January 15, 2014. Crain’s New York Business quoted FPI’s James Parrott in a news article on a report by the Business Council of New York State’s Progressive Policy Institute that touted the supposed economic benefits to the state from the Governor’s business tax cut proposals announced on January 6. Parrott suggested the Business Council’s analysis was “severely, if not fatally, flawed” since it did not factor in the reduction to state spending that would result from steep tax cuts.

When FPI, assisted by the Institute on Economic and Tax Policy (ITEP), used the same economic model, REMI, utilized by the analysts preparing the Business Council report, FPI modeled both the expenditure and revenue sides of the budget to determine the net economic impact. The Business Council study did not perform a “balanced budget” analysis, choosing to look at only the possible effects of cutting taxes.

In January 2003, Governor George Pataki proposed cutting state school aid by $1.84 billion. In April 2013, FPI published the ITEP analysis that showed that if income taxes were raised in a progressive manner (i.e., by raising tax rates on the richest households) in order to avoid $1.84 billion in school aid cuts, there would be a significant net positive effect on the state’s economy. The FPI-ITEP analysis found that raising $1.84 billion in progressive income taxes to offset Governor Pataki’s proposed school aid cuts would mean 56,000 more jobs in the state’s economy over the short run and 72,000 more jobs after 20 years. The larger positive economic effect over time reflects the beneficial effect that better-funded schools have on the economic “competitiveness” of an area.

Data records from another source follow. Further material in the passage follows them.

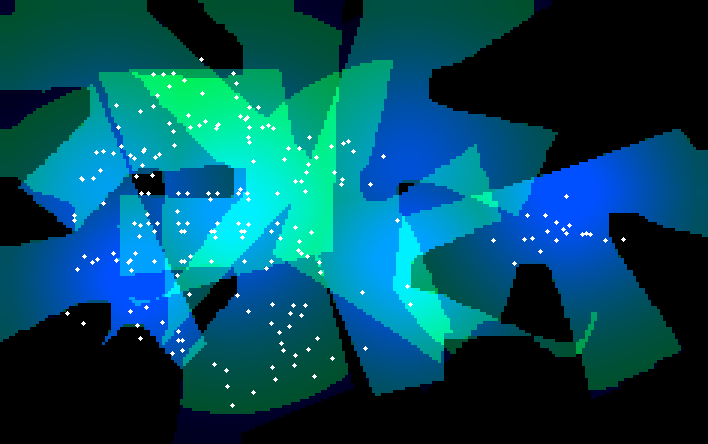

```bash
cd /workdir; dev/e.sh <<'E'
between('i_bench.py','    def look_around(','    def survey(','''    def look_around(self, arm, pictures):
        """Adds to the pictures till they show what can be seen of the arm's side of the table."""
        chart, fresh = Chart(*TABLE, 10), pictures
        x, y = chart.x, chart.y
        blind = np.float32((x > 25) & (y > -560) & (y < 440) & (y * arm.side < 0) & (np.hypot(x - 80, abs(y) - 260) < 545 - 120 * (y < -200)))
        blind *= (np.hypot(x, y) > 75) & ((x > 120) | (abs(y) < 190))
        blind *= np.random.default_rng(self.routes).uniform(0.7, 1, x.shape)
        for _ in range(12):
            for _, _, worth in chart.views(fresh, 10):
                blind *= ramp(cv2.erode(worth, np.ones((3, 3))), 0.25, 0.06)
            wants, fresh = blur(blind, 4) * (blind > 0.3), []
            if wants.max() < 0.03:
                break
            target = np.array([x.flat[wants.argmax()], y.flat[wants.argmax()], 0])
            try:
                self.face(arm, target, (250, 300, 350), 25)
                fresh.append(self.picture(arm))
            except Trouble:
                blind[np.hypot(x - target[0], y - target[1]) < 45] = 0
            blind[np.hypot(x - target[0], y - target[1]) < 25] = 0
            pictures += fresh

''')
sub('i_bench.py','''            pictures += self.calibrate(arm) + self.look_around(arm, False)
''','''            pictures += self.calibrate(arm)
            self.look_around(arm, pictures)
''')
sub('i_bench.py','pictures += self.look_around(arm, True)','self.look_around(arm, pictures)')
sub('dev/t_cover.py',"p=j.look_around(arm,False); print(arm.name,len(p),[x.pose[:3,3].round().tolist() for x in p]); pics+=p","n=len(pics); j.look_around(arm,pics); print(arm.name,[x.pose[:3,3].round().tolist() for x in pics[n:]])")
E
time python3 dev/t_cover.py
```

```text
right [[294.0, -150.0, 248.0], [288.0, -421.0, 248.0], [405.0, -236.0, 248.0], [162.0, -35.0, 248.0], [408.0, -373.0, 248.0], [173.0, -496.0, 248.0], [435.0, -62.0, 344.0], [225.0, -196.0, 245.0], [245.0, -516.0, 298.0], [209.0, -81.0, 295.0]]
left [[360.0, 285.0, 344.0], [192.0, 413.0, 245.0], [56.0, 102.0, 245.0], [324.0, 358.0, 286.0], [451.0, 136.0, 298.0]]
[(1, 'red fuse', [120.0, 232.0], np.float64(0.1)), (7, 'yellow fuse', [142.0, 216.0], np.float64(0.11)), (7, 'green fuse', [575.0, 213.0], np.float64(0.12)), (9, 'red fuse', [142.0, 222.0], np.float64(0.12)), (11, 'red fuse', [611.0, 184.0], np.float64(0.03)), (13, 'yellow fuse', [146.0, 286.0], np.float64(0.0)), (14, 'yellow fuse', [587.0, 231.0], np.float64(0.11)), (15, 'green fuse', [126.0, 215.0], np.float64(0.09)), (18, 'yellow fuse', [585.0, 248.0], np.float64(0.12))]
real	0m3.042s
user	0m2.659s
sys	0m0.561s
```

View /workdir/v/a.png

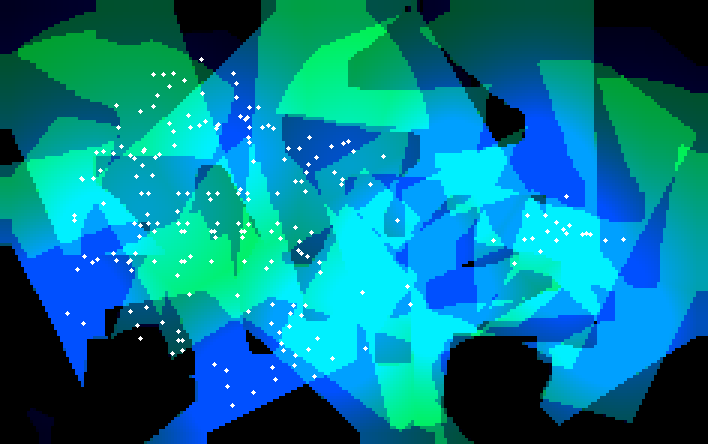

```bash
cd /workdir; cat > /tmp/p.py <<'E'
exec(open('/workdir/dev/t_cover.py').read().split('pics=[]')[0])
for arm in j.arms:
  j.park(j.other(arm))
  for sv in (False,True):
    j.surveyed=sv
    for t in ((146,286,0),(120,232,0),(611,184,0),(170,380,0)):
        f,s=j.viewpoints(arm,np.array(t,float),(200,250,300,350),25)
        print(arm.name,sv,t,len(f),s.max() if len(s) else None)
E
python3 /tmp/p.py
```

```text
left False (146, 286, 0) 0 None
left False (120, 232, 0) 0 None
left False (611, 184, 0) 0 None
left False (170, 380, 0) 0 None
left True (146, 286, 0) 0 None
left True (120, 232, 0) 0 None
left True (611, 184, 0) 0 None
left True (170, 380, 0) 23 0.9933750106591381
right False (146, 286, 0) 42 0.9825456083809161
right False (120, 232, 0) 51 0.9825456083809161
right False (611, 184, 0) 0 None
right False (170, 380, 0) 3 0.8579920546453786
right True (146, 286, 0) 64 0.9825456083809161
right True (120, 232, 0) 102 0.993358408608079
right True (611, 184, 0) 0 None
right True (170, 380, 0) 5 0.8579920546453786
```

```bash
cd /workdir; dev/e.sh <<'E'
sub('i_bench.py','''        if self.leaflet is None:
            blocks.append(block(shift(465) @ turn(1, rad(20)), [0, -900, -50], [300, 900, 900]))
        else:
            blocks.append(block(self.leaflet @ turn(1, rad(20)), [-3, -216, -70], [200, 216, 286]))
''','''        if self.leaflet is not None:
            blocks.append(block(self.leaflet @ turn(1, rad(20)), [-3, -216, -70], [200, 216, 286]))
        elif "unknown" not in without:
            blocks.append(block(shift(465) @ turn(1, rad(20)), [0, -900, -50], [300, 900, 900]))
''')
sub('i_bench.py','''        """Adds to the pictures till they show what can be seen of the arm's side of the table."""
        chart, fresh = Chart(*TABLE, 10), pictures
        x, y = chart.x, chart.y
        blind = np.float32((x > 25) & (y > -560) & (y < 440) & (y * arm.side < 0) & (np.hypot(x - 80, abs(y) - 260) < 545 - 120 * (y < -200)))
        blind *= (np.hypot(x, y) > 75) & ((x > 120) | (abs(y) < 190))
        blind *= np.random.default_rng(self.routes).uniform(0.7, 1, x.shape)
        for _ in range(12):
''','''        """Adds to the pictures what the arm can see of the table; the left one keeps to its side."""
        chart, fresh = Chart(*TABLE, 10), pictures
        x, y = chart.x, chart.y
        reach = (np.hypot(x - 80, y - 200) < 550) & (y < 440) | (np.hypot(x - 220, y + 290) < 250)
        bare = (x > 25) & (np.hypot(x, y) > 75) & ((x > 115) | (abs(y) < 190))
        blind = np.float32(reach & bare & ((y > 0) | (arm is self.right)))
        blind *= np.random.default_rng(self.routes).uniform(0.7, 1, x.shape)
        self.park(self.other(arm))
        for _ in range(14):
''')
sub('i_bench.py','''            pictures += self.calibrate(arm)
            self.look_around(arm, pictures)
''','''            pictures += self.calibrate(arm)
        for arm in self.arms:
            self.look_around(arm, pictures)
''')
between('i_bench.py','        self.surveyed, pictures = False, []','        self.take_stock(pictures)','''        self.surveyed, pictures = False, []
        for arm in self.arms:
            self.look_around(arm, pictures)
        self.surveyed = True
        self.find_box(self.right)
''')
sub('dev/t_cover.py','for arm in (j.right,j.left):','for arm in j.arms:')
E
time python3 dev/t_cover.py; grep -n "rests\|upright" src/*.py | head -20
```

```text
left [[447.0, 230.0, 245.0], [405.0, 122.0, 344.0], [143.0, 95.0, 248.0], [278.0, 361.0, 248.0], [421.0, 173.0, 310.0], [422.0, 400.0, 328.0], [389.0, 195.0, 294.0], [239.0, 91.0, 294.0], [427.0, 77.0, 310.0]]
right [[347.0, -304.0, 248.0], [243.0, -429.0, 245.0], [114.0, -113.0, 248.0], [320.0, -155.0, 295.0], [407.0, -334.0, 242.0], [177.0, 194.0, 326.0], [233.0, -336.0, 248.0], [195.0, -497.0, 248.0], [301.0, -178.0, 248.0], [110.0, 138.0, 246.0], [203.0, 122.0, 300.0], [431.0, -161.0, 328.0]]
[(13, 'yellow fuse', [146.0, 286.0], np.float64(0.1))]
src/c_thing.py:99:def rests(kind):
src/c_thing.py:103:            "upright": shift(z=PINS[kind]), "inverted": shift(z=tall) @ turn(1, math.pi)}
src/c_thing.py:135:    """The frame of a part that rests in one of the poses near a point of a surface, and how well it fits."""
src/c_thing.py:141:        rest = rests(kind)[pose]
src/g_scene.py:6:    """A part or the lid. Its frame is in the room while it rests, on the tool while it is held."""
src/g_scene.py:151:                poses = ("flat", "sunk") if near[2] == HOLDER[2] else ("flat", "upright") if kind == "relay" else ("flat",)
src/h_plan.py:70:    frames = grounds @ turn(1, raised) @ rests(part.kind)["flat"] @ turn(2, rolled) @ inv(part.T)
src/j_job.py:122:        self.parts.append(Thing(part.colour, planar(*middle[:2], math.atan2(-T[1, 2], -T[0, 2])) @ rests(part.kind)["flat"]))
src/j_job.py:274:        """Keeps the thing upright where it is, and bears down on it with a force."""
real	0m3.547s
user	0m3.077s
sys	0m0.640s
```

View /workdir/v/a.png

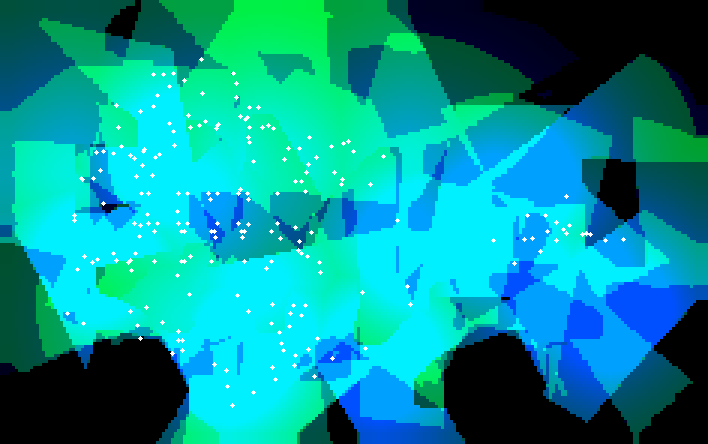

The implication of a “balanced budget” approach like that followed in the FPI-ITEP study in modeling tax changes is two-fold: (1) that public spending matters and education spending in particular is an important factor in affecting an area’s economic performance, and (2) budget changes need to factor in both sides of the ledger, both revenues and expenditures. By ignoring the real world balanced budget constraint faced by state governments, the Business Council study is necessarily skewed and a poor guide for informed public policy-making.